The fund’s investment objectives are to provide unit holders with (1) the opportunity for capital appreciation; (2) monthly cash distributions; and (3) lower overall volatility of returns than would otherwise be experienced by owning underlying positions directly. The fund is available in both CAD (HHL) and USD (HHL.U). The Fund originally commenced operations as a TSX listed closed-end fund on December 18, 2014 and converted into an exchange-traded fund on October 24, 2016.
How Much?
The first thing investors will notice about HHL is the 8.3% distribution yield. HHL targets a $0.0583 per unit distribution, paid monthly. How can this be when top names like Johnson & Johnson, Merck & Co. Inc. and Gilead Sciences all yield less than 3.0%? Writing options.
In order to generate additional returns, the fund will sell call options each month on underlying positions. With large-cap stocks that demonstrate minimal month-to-month volatility, this is not a bad thing. It allows the fund to sit back and collect the option premium. In falling equity markets, it can provide a bit of a cushion as well, but only as much as the option premium allows for.
Where covered call writing becomes less appealing is in appreciating equity markets. When stocks kick it into high gear, those who write options will see their portfolio underperform the broad market. This is because investors that bought the call option (HHL sells the option) will call away the stock from the fund. To maintain its exposures in such an environment, HHL would have to repurchase the called stock at a now higher price.
The volatility and high growth potential of the sector provides for excellent capital gains in 'good' periods; however, focusing on cash distributions limits this potential for the sake of income. In our opinion, we think capital gains should be emphasized over income for the average investor with a long-term time horizon.
Keeping What’s Yours
As per the fund’s webpage and tax information, 100% of the HHL distribution is taxed as return of capital (ROC). A ROC occurs when an investor receives back a portion of the original investment. The ROC payment is not considered a taxable event. There is no income or capital gains tax. However, ROC does have the affect of reducing your adjusted cost basis. Once the stock's adjusted cost basis has been reduced to zero, any subsequent return will be taxable as a capital gain.

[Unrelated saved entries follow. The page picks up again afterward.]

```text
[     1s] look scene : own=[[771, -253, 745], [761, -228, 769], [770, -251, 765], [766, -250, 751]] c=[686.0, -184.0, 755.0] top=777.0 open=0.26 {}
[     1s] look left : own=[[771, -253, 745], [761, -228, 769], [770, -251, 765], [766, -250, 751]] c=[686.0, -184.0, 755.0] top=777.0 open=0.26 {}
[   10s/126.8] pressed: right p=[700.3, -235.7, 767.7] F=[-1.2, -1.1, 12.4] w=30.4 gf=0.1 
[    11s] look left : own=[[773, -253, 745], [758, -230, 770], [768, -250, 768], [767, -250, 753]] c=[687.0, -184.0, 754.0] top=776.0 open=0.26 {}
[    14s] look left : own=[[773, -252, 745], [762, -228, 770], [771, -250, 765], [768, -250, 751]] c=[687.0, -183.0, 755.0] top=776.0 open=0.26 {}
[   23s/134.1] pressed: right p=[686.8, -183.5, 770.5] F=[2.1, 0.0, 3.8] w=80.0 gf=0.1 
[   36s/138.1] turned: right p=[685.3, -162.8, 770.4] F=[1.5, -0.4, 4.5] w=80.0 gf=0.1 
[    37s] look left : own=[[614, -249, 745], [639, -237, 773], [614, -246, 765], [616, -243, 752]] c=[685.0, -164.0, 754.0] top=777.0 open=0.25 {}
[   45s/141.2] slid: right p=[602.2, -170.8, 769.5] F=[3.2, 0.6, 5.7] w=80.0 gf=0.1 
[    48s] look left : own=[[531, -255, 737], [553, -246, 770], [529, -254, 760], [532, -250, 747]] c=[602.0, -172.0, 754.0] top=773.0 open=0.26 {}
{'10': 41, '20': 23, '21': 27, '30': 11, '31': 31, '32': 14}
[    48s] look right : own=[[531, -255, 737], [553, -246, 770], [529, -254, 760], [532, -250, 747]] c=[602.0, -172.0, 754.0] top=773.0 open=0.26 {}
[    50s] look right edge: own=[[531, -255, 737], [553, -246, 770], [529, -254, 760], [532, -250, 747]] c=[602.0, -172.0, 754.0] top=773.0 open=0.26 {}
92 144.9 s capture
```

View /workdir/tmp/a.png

If the units are inside an RRSP/TFSA, there are no tax consequences to receiving part or all of the income as ROC. In a non-registered account, ROC would not be taxed in the year it is received, but the cost base of your units would be adjusted to reflect the payment. The results in a higher taxable capital gain when you ultimately sell the units.
Fund Performance
HHL completed its initial public offering (IPO) of units at a price of $10 per unit in December 2014. At a current market price of $8.4, the fund has lost money over its existence. Of course, this only considers the price component of returns and as we noted earlier, investors likely trade in HHL for the income aspect. Since its inception, the fund shows a total return of 2.6%. However, for a product that yields more than 8.0%, these returns would likely disappoint investors. It also emphasizes how dependent the fund is on the distribution, as the price component lags. Keep in mind this payout is a target only. The last three months have been good ones for the sector and the fund is up 9.3%.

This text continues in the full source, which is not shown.